Kurzzeitig konnte Dr. Kraus 1940 noch einmal nach China zurückkehren. Seine Versuche, die bis dahin bestehenden engen Verbindungen Deutschlands mit der Tongji-Universität weiter zu pflegen, blieben aber erfolglos.
Die Tongji-Universität konnte im Jahr 1946 nach Shanghai zurückkehren.

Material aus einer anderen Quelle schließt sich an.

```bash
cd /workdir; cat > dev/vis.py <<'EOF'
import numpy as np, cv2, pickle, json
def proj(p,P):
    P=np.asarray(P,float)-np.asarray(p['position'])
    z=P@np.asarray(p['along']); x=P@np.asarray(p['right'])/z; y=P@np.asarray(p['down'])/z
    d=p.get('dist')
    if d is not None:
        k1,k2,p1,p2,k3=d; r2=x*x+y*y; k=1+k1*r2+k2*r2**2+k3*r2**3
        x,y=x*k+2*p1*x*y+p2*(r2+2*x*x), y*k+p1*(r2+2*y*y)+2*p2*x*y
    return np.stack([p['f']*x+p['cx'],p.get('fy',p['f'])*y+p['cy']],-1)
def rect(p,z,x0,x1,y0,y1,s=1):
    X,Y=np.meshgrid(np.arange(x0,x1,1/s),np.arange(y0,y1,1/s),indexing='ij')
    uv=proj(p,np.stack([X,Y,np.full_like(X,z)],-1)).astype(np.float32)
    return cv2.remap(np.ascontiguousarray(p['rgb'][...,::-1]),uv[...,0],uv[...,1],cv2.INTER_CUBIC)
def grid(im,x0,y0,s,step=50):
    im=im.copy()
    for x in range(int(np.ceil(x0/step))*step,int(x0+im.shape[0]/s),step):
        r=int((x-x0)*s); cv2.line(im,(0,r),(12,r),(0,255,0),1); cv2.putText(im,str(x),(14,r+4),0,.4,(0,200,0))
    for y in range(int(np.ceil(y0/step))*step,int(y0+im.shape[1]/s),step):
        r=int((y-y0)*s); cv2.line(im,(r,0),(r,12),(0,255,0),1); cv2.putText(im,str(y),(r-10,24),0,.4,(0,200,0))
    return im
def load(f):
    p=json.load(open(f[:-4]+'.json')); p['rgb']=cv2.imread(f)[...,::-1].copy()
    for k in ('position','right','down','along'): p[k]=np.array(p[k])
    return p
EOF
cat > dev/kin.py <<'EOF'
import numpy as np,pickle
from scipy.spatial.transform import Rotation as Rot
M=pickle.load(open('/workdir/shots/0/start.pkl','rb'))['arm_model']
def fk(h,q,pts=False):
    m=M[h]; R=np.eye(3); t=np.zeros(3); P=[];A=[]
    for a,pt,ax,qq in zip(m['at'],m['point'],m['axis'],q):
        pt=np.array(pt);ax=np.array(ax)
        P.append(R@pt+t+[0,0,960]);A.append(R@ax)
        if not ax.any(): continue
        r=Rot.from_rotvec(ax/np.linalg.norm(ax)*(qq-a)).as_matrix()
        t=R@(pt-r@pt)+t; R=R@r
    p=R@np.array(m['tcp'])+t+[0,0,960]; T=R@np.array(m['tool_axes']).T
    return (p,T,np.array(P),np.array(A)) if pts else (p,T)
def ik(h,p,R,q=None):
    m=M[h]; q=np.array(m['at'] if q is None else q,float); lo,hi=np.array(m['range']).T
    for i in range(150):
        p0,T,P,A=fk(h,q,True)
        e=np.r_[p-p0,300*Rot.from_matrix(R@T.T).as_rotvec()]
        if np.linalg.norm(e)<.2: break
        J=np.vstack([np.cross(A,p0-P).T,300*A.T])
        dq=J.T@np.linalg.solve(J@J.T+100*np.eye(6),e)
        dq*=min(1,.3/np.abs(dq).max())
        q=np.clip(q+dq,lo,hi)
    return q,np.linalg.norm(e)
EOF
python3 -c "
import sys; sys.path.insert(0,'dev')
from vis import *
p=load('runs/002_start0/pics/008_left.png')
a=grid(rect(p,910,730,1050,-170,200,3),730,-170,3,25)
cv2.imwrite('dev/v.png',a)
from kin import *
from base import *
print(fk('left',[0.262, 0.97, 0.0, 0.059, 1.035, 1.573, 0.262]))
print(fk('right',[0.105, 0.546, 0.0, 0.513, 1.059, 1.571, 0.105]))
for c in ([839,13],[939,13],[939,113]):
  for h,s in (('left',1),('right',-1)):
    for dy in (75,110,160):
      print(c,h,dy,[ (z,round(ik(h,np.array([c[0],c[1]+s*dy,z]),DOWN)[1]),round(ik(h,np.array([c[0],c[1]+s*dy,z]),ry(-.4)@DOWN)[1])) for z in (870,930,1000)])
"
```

Um die deutsche Sprache weiterhin unterrichten zu können, war die Universität bestrebt, deutsche Dozenten einzustellen.
Dipl.-Ing. Hans Hamburger wurde 1948 als Professor für Bauingenieurwesen an der Universität berufen. Hamburger reiste bereits Mitte der 1930er Jahre nach China und arbeitete von 1937 bis 1938 nebenamtlich als Dozent für Deutsch an einer Schule der Tongji-Universität.
Mit seiner Berufung war Hamburger auf lange Zeit der letzte deutsche Dozent der Technischen Abteilung der Tongji-Universität.
Ein erster Kontakt der Tongji-Universität mit deutschen Wissenschaftseinrichtungen wurde erst im Jahre 1979 wieder aufgenommen. In Rahmen der neuen intensiven Zusammenarbeit mit deutschen Universitäten, kam es 1998 auch zu einem Partnerschaftsvertrag mit der Technischen Universität Dresden.
Für die freundliche Hilfe bei dieser Arbeit bedankt sich der Autor ganz herzlich bei Prof. Helmut List. Sein Dank gilt ausdrücklich auch Prof. Christoph Krampe, den Kollegen vom Hans-List-Museum, vom Hauptstaatsarchiv Dresden, von der RWTH Aachen, der TU Braunschweig, der TU München und vor allem der Archivarin Jutta Wiese, TU Dresden.